Fine mese – Conte e letta devono chiudere gli accordi, ma i nodi restano tanti

(di Luca De Carolis – Il Fatto Quotidiano) – Ora i due rifondatori devono correre. Hanno poco, pochissimo tempo Giuseppe Conte ed Enrico Letta, perché le Comunali sono a ottobre, molto più vicino di quanto si pensi, e il tavolo sugli accordi è ancora abbastanza per aria. “Eppure dobbiamo chiudere entro aprile, massimo ai primi di maggio, o rischiamo di lavorare malissimo” riflette un big del M5S, che ricorda: “I dem un minimo di macchina ce l’hanno ancora, ma noi…”. Loro, i 5 Stelle, no, è per questo che Conte vorrebbe una struttura con referenti regionali e dipartimenti.

Nell’attesa , Letta ha già incontrato sia lui sia Luigi Di Maio, e al di là delle note ufficiali hanno parlato quasi solo di Amministrative. Il segretario dem sa che per reggere al Nazareno deve portare a casa un po’ di città, altrimenti le correnti che prova a ridimensionare gliela faranno pagare. “Su Roma mi gioco l’osso del collo” ha ammesso l’ex premier. Preoccupato dal rischio di non arrivare al ballottaggio nella Capitale, dove Virginia Raggi correrà per il bis, e nessuno, neppure Conte, può farci nulla. Ad oggi l’unico dem disposto a candidarsi resta il ministro dell’Economia Roberto Gualtieri, tonico nei sondaggi, più di quanto pensassero ai piani alti del Pd. Ma il pressing di Letta e dei big locali sul governatore del Lazio Nicola Zingaretti resta forte.
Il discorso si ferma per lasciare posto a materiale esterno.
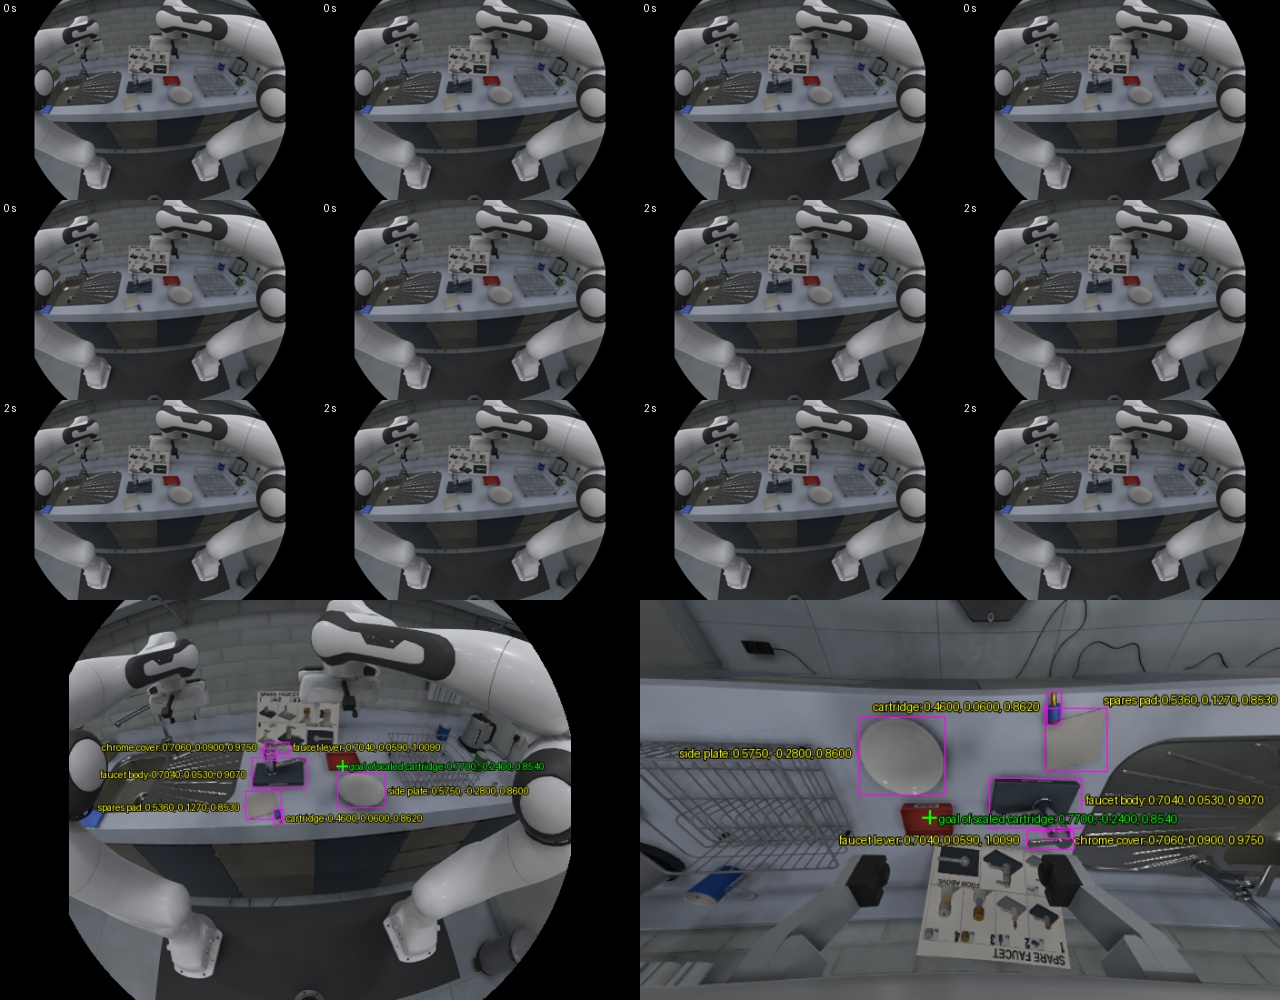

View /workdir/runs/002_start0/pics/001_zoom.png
Lui continua a dire no. “Ma la verità è che Nicola ci sta ancora pensando” soffia una fonte qualificata. In ogni caso, dem e 5Stelle si ritroveranno nel secondo turno. Come a Trieste, la città del ministro all’Agricoltura Stefano Patuanelli, dove al primo turno il M5S presenterà Alessandra Richetti, presidente della Sesta circoscrizione comunale. Ma al ballottaggio i giallorosa faranno asse, probabilmente sul vicepresidente del Consiglio regionale Francesco Russo, lettiano doc. Lo schema del secondo turno però non può reggere ovunque. A Napoli urge un nome comune, e dal M5S dicono che il presidente della Camera Roberto Fico sia ancora un’ipotesi concreta, anche se Vincenzo De Luca preferirebbe l’ex ministro dell’Università Gaetano Manfredi.

Poi c’è Torino, dove gli sherpa giallorosa, Francesco Boccia per i dem e Laura Castelli per i 5 Stelle, puntano a un nome terzo, il rettore del Politecnico Guido Saracco. Ma le resistenze nei rispettivi fronti restano fortissime. L’elenco prosegue con Milano, dove il passaggio del sindaco Beppe Sala ai Verdi potrebbe favorire una coalizione larga, e con Bologna, dove il M5S è ancora diviso. Tanti nodi, ma le lancette corrono. Lo sa anche Conte, che in queste ore lo ha detto ai suoi: “Bisogna accelerare”. Presto vedrà i parlamentari sul suo piano di rifondazione del Movimento. A breve rivedrà anche Letta. E parleranno di accordi, eccome.